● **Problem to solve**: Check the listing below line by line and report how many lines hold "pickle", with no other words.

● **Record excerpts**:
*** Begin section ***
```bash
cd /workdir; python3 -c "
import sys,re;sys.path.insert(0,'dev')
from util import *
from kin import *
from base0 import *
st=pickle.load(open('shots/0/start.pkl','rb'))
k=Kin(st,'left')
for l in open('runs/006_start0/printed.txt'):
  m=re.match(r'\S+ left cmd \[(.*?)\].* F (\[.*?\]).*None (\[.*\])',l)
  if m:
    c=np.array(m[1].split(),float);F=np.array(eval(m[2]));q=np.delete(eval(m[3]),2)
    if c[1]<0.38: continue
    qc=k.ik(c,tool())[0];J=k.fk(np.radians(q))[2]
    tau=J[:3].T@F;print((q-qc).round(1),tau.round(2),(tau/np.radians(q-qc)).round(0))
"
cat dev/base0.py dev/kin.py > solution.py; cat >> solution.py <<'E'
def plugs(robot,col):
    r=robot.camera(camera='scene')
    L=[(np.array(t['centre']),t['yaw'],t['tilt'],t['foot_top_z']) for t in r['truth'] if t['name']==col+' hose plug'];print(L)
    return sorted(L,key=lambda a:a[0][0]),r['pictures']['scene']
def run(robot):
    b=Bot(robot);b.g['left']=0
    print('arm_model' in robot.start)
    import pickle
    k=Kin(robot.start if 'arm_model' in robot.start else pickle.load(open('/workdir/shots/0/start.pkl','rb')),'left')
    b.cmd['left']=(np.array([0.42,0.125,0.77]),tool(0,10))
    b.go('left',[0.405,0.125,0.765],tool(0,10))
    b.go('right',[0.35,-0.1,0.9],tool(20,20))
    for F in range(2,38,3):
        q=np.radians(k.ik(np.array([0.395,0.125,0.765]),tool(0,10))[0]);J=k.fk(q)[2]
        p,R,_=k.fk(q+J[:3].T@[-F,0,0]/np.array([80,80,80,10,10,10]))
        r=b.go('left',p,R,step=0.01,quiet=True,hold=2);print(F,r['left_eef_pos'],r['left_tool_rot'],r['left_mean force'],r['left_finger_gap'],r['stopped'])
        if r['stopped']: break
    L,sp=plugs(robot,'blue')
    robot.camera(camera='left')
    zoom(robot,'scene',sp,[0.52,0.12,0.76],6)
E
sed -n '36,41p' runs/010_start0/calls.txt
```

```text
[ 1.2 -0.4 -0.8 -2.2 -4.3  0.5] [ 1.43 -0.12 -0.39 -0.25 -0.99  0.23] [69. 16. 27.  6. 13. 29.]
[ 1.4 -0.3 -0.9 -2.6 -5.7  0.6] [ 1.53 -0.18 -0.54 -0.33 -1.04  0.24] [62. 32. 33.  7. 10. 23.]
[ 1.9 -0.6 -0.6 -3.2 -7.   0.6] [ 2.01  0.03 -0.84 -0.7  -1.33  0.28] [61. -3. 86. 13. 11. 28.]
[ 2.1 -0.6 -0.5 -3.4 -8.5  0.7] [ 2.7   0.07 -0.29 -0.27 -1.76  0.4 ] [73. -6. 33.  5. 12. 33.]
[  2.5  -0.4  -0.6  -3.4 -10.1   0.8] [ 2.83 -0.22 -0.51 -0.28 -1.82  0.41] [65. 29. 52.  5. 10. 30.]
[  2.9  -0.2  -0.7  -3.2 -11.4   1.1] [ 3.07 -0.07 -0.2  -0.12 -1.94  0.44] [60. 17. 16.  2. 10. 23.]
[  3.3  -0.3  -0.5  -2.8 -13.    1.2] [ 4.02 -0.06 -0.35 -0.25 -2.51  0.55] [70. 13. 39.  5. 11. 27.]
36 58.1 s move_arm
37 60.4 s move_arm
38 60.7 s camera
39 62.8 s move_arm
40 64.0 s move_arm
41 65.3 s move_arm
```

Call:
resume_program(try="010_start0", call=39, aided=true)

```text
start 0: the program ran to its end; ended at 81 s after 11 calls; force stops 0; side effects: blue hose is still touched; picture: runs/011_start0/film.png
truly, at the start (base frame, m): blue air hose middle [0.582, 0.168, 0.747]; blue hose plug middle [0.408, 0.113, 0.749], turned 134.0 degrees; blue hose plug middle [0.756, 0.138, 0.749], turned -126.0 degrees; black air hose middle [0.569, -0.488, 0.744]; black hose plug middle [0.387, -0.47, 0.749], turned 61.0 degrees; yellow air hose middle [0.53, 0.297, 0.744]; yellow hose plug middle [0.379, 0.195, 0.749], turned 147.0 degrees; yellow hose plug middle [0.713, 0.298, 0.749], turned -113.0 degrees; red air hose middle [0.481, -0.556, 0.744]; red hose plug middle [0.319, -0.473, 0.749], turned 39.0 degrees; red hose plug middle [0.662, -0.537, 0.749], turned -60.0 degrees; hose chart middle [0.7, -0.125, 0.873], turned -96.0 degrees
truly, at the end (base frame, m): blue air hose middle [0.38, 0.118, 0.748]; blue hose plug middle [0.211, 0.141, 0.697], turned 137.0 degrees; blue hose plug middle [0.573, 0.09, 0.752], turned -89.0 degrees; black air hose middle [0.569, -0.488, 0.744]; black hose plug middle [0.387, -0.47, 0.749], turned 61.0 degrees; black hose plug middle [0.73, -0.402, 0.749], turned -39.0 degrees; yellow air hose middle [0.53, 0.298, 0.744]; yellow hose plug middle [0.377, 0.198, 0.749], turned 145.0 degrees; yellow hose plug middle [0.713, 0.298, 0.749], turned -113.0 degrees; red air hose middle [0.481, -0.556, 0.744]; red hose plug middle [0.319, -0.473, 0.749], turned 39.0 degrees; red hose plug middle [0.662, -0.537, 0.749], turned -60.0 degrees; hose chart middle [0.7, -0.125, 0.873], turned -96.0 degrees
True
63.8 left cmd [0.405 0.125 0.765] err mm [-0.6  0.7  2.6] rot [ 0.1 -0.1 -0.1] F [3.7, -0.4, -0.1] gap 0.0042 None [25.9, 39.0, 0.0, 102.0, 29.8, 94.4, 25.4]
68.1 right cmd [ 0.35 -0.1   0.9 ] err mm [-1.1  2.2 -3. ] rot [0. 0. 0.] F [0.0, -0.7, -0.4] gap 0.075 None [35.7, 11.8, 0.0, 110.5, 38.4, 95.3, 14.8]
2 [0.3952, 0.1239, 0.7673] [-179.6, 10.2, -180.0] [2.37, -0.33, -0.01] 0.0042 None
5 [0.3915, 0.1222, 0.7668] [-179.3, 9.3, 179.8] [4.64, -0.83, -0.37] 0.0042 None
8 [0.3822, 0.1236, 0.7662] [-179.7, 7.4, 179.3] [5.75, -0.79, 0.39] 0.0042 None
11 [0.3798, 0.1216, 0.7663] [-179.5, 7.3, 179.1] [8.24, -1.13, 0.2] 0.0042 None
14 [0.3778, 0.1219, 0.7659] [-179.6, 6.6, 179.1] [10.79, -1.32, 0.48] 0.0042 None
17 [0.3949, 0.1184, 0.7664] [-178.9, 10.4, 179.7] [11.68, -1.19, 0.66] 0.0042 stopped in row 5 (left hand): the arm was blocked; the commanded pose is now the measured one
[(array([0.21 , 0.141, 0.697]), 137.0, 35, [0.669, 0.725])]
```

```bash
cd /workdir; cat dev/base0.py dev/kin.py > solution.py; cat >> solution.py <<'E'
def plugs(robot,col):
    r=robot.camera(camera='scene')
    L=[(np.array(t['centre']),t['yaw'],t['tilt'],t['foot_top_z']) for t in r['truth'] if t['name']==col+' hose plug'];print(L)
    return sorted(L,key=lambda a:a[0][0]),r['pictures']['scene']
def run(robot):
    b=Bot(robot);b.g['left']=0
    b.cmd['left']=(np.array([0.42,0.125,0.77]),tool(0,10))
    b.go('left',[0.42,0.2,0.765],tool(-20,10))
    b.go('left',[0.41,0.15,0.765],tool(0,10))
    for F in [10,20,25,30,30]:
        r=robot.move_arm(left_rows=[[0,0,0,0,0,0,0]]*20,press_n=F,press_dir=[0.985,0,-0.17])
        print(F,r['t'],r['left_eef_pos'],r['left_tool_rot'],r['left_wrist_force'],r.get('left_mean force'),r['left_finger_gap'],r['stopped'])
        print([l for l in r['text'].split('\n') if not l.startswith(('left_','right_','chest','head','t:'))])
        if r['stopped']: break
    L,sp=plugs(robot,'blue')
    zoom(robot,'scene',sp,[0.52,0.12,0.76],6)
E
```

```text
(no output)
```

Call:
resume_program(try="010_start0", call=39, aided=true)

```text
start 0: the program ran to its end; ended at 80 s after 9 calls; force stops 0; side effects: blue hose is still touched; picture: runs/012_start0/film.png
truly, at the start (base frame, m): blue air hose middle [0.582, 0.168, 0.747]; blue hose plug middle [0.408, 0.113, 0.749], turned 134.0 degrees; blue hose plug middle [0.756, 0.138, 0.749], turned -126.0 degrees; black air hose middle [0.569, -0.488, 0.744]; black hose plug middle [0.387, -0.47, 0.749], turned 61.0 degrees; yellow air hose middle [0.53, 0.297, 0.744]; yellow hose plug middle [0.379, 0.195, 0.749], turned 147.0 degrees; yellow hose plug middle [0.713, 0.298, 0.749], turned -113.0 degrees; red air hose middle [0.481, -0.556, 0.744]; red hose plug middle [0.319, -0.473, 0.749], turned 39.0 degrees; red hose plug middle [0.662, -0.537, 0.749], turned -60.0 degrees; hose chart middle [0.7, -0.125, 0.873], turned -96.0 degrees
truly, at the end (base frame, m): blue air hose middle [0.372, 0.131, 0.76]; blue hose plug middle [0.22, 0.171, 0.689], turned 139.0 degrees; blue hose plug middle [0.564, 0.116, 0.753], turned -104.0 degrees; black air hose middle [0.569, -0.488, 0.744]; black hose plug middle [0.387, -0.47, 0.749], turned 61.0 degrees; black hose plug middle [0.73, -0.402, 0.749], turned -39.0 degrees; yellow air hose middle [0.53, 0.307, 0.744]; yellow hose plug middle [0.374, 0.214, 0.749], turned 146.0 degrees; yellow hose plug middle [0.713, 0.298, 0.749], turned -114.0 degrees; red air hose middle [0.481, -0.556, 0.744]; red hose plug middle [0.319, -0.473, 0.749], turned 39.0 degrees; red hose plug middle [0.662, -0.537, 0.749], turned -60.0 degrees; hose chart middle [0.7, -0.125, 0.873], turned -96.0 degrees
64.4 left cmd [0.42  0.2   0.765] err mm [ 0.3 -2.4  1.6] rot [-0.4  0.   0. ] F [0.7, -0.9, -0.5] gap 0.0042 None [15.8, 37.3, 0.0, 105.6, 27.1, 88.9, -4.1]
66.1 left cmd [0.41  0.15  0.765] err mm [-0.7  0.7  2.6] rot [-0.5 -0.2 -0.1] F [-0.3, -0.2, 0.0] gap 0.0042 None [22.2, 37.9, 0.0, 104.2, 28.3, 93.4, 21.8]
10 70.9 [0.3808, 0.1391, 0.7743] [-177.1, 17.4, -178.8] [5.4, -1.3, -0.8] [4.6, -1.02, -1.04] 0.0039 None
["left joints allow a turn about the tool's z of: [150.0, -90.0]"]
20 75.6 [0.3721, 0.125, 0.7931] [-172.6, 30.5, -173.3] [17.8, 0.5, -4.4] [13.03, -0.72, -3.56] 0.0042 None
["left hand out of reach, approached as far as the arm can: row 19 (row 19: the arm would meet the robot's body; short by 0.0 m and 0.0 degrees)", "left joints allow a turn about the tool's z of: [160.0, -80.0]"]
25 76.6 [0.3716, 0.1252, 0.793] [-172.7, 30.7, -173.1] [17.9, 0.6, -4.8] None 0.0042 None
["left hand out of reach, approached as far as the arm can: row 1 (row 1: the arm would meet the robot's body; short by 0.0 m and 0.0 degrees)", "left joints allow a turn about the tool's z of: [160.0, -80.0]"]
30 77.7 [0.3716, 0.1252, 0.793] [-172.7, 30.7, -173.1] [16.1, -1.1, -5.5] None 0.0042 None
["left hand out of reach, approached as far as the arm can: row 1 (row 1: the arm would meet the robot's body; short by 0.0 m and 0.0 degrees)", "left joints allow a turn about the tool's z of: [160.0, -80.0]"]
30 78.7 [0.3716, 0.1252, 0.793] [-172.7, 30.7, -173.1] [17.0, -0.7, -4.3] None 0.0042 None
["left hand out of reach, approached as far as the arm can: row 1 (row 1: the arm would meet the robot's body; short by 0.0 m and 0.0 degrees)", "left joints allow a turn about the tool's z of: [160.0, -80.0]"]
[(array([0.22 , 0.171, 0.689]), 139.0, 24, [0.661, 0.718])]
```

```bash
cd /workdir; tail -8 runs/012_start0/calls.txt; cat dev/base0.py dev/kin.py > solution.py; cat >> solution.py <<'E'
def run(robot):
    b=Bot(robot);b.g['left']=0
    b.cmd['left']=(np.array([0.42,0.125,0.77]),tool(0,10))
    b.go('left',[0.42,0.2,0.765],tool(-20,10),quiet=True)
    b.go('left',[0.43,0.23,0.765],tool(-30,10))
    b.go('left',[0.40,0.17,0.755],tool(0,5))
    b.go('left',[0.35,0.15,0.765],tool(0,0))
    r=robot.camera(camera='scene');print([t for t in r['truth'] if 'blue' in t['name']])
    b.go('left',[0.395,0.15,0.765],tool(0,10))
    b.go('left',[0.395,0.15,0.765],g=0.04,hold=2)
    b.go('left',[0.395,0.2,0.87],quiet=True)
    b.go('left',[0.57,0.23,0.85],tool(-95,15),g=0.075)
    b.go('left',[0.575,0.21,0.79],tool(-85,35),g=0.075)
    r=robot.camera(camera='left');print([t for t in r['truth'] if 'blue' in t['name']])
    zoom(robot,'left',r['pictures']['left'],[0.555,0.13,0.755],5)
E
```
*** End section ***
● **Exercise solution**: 3